In film there is a story telling technique that allows the viewer to experience one scene from many perspectives and angles. This helps us as the viewer begin to come to grips with the reality of the scene and not just one person's perspective.
We see this often with detective themed movies like Sherlock Holmes and Murder on the Orient Express. The Bible does something similar with the Babylonian captivity of Jerusalem.
During this timeline we have three main prophets and their stories.
There's Jeremiah the prophet who warns Jerusalem and its kings of the Babylonian invasion.
There's Daniel who was taken as a youth into the Babylonian captivity.
Then there's Ezekiel who is also taken into Babylonian captivity but receives visions and insight about Jerusalem and their spiritual state.
So who was Ezekiel?
Ezekiel like Daniel was taken from Jerusalem during the first Babylonian siege of Jerusalem, but unlike Daniel, Ezekiel wasn't taken to the palace but camped outside the city in a refugee camp.
It's there besides the Chebar Canal that Ezekiel receives a vision about God.
You can read this vision in Ezekiel 1.
There's these four living creatures each has 4 faces and there's a wheel besides each one. On top of them is a throne and a human with fire around him sits on this throne. Weird right?

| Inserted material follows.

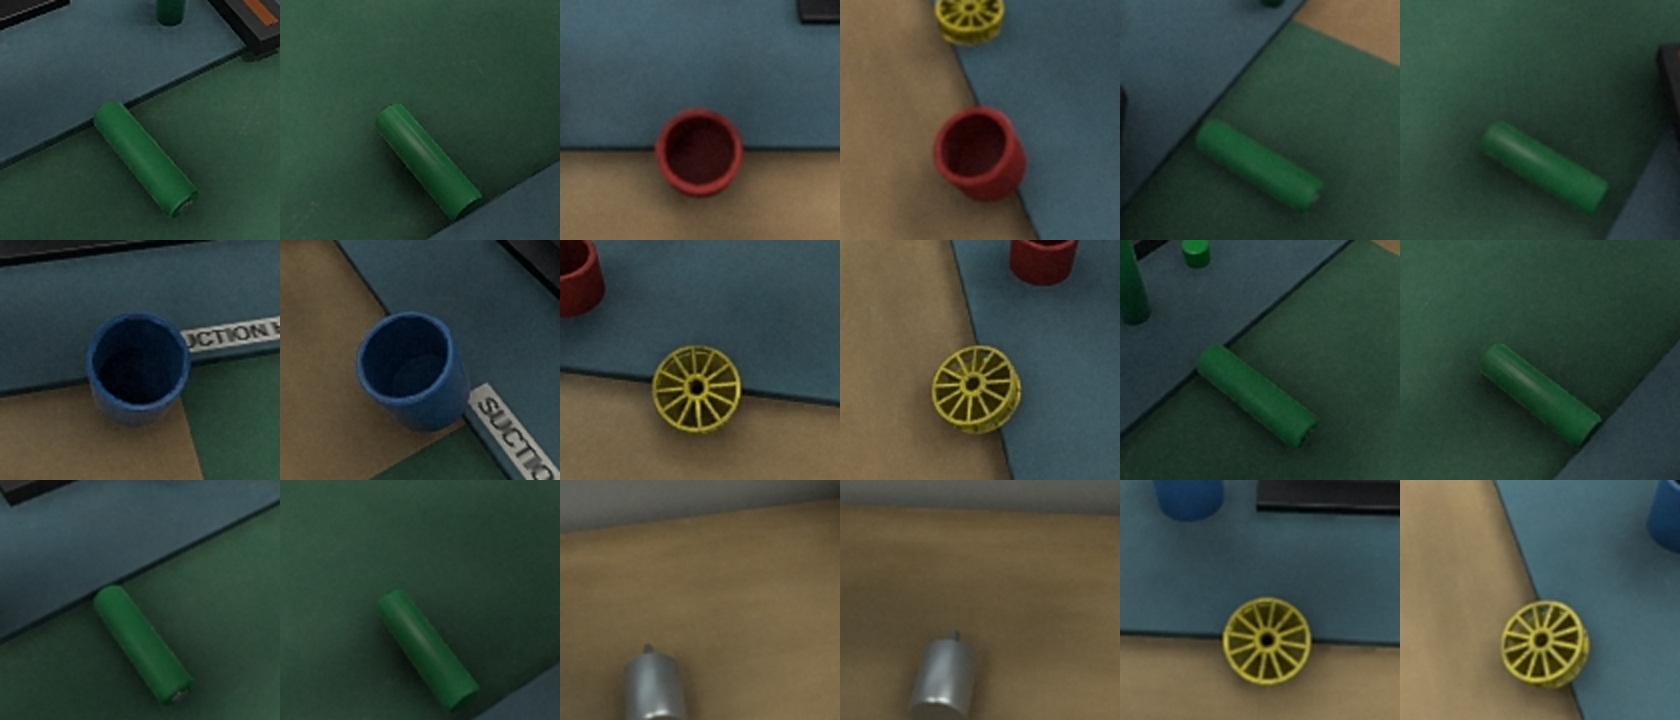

Later Ezekiel receives more visions.
He sees the temple in Jerusalem but instead of its people worshipping God, they are worshipping idols from various nations including the gods of Babylon. In the distance Ezekiel can see that man on the throne with the living creatures who have four faces leaving Jerusalem and heading towards Babylon. Still pretty weird right?
What's going on here?
Ezekiel is being told why Judah was sent into Babylonian Captivity. They had served other gods instead of the true God and this caused God to go away from His temple in Jerusalem.
But what's amazing about all of this is God doesn't abandon His people. While they are being sent to Babylon as punishment, God is also traveling with His people. Even when they have sinned and wanted to worship other gods, God still loves them enough to not leave them alone.
Ezekiel is then tasked with relaying this message to his fellow exiles and help them understand all that has happened. There's just one catch though.
No one is going to listen.
So Ezekiel does outlandish things to prove his point and make it easier to understand.
Like shaving his head then cutting all his hair with sword.
Or laying on his side for a year while only eating food that has been cooked over a fire made from poop.
But still no one listens because their hearts are hardened and they need new hearts.
God promises that one day He will remove their hearts of stone and replace it with a heart of flesh.
Ezekiel 11:19
"And I will give them one heart, and a new spirit I will put within them. I will remove the heart of stone from their flesh and give them a heart of flesh."
God intends to do this through a Messianic King. But this won't be until we enter the New Testament.
Don't worry though God's got a plan!
God bring Ezekiel to valley filled with dry bones. It's possible this was site of a terrific battle. This valley of bones is yet another example of the spiritual state of God's people. But God tells Ezekiel to prophesy to the bones. He does and they slowly begin to be built back up into humans. First with the ligaments, then the muscles, and finally the skin.
This is what God wants to do with His people. He wants to restore them and give them life again.
At the very end of the book, God promises Ezekiel that He will one day destroy all evil in the world and establish a new temple in Jerusalem for His people where people of all nations can come and worship the true God of all.
God goes so far to even provide literal blueprints for this new temple although it is never built.
But why? Because sin has dug too deep a hole in humanity's heart and the only way for them to have a true heart transformation is to have an experience with God.
The good news of the book of Ezekiel is that even when we fail and have to be put in exile God still loves us and actually joins us in exile because God would rather be with you in a barren wasteland then be removed from you in a beautiful palace. Talk about love!